Se giró hacia el motociclista, decidida.
—¿Oye, no tienes nada mejor que hacer?
—Nel —contestó él con una sonrisa torcida.
—Pues búscate algo.
—Ya encontré —dijo, sin despegar la vista de ella—. Me gustas tú.
—¿Se puede saber qué quieres?
—Darte una vuelta. Mira, te llevo hasta la Olímpica, nos echamos unas vueltas a todo gas y después te invito unas quesadillas en el puesto de la esquina. Luego te dejo en tu escuela, derechito, lo prometo.
Ella se rió con sarcasmo.
—Tus promesas deben valer menos que un boleto del metro roto.
Él alzó las cejas, divertido.
—Eso sí, tienes razón. Pero ya ves, me estás conociendo. La neta, te gusto, ¿a poco no?
Ella soltó una carcajada y negó con la cabeza.
—Ya estuvo, ¿no? —sacó de su mochila Nike un libro maltrecho y lo abrió sobre las piernas—. Yo sí tengo cosas serias de qué preocuparme.

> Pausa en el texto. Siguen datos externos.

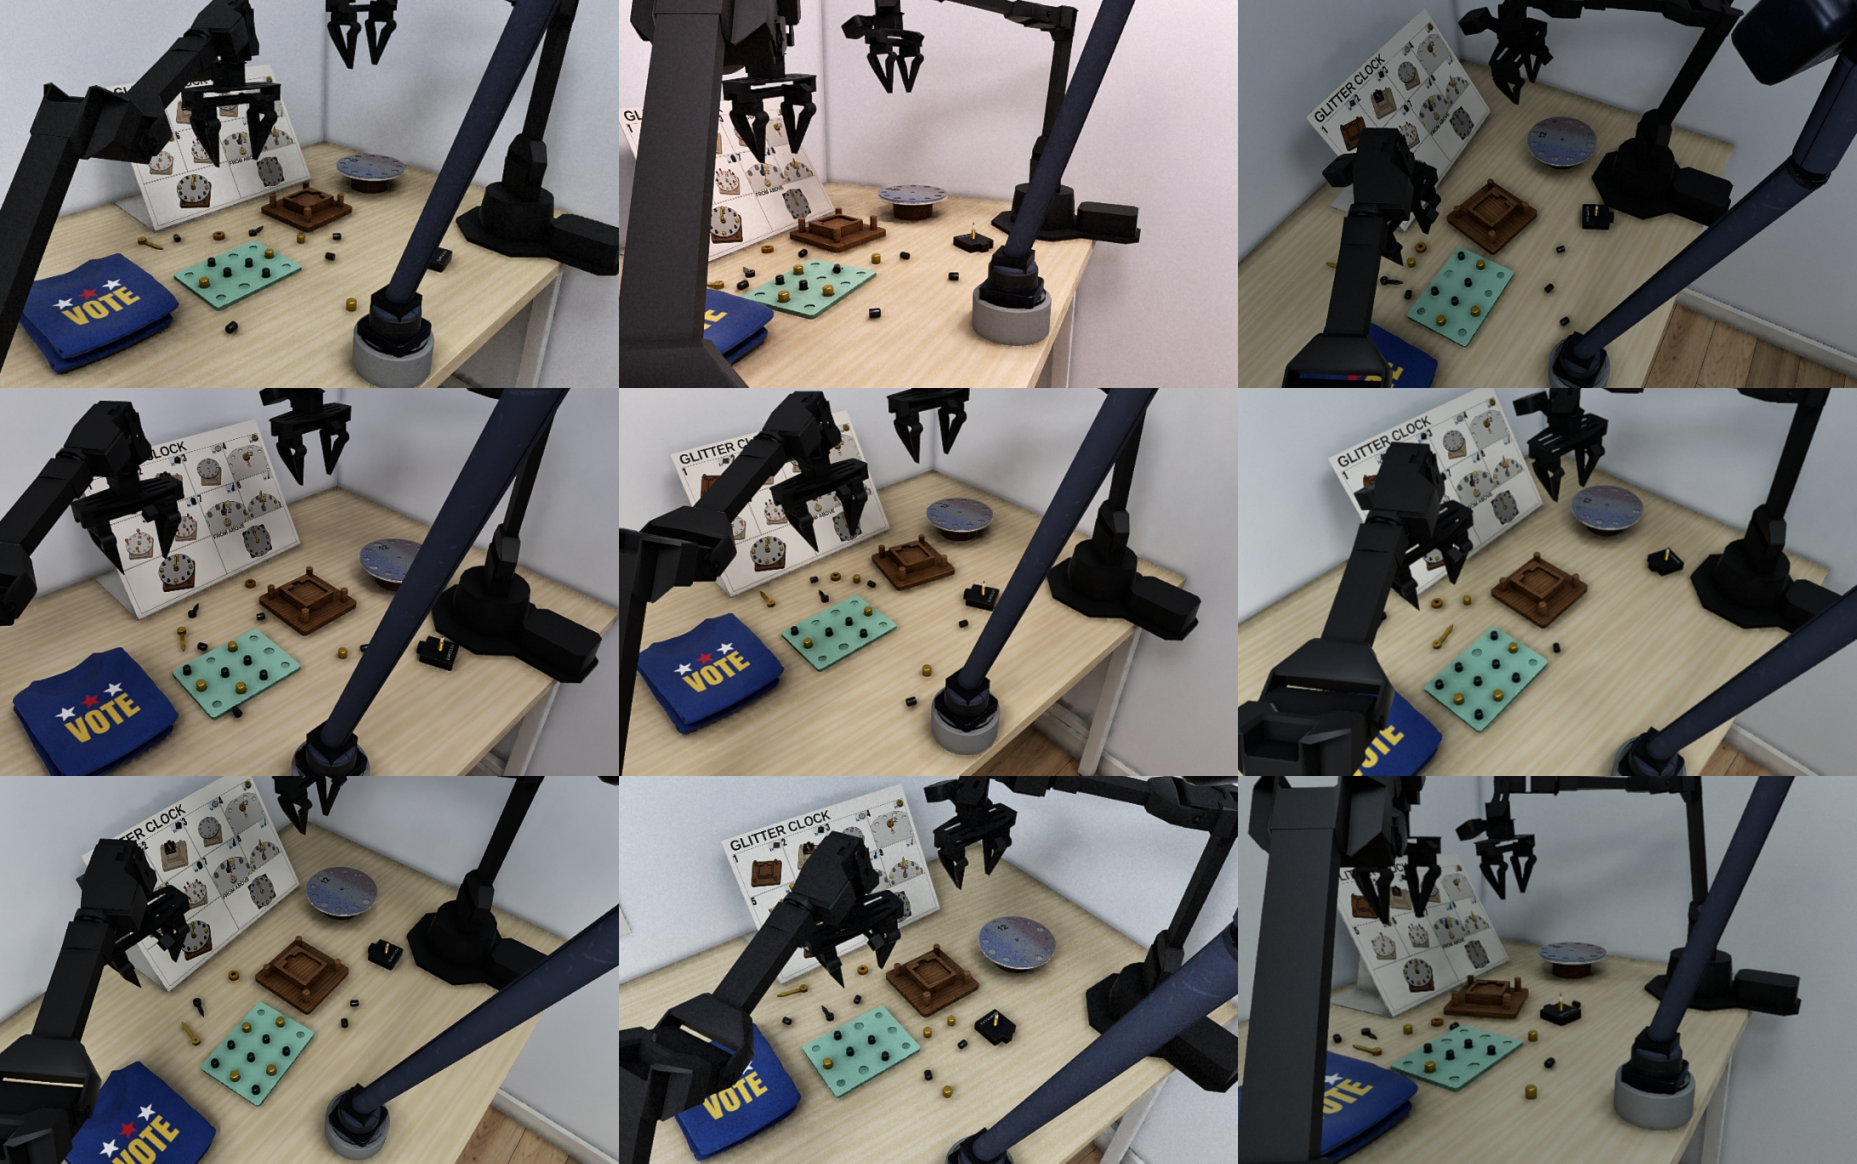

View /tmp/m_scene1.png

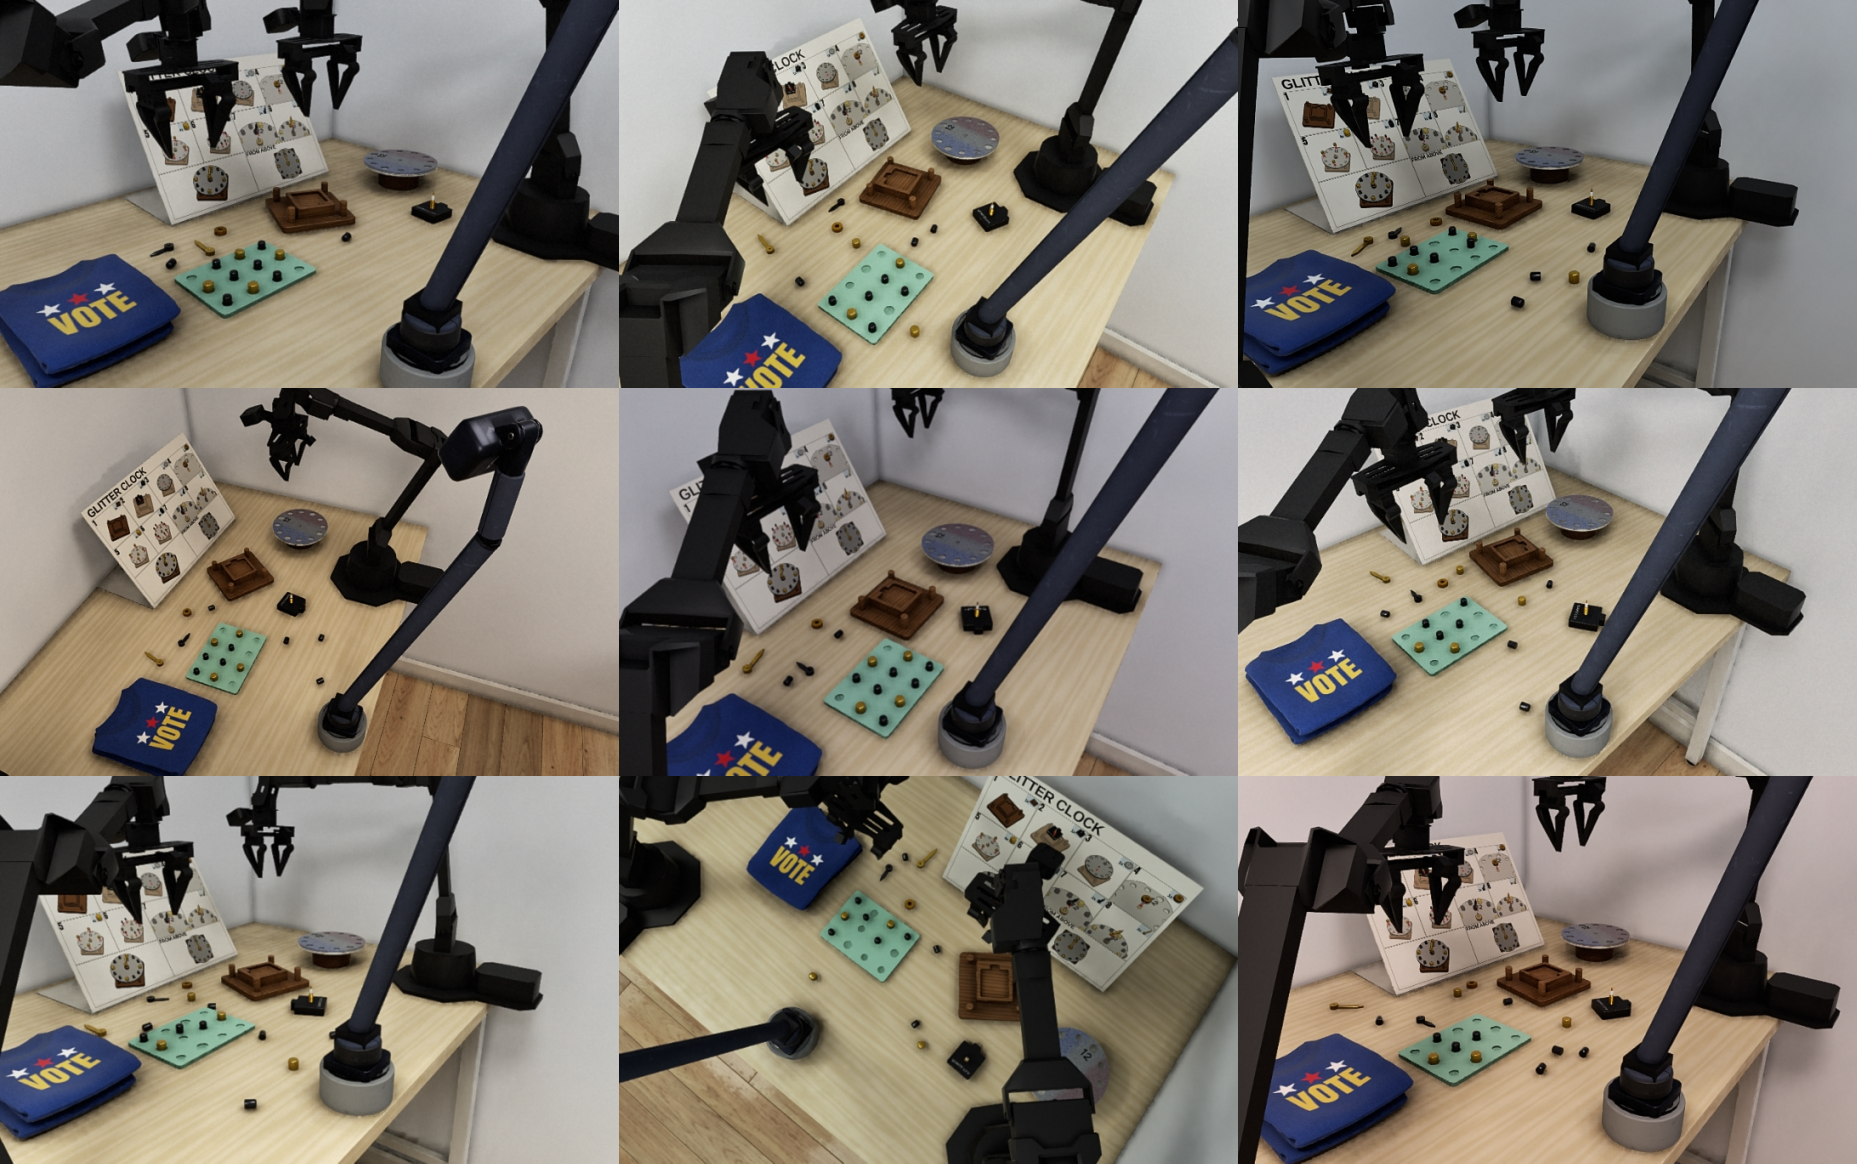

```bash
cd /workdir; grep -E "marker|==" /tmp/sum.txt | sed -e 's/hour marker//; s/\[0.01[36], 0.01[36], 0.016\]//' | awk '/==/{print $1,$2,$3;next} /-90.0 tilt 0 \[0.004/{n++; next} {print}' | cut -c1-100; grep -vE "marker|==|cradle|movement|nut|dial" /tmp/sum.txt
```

—¿Como qué? —preguntó él, curioso.
—Un examen de latín.
—¡Ja! Yo pensé que ibas a decir… sexo.
La sonrisa de ella desapareció. Se giró de golpe, molesta.
—Quita la mano de la ventanilla.
—¿Y dónde quieres que la ponga?
Ella apretó el botón del vidrio eléctrico.
—No puedo decírtelo, mi papá está aquí.
La ventanilla subió poco a poco. Él esperó hasta el último segundo, hasta que el vidrio casi le rozó los dedos, antes de soltar.
—Nos vemos, güerita.
Ella ya iba a responder con un seco “no”, pero no alcanzó: él dio un giro brusco, metió segunda y la Honda se perdió entre los coches con un rugido que se mezcló con el claxon de un microbús y la voz chillona de un vendedor ambulante que ofrecía chicles en el crucero.
El Mercedes siguió su camino, más calmado, rumbo a la prepa.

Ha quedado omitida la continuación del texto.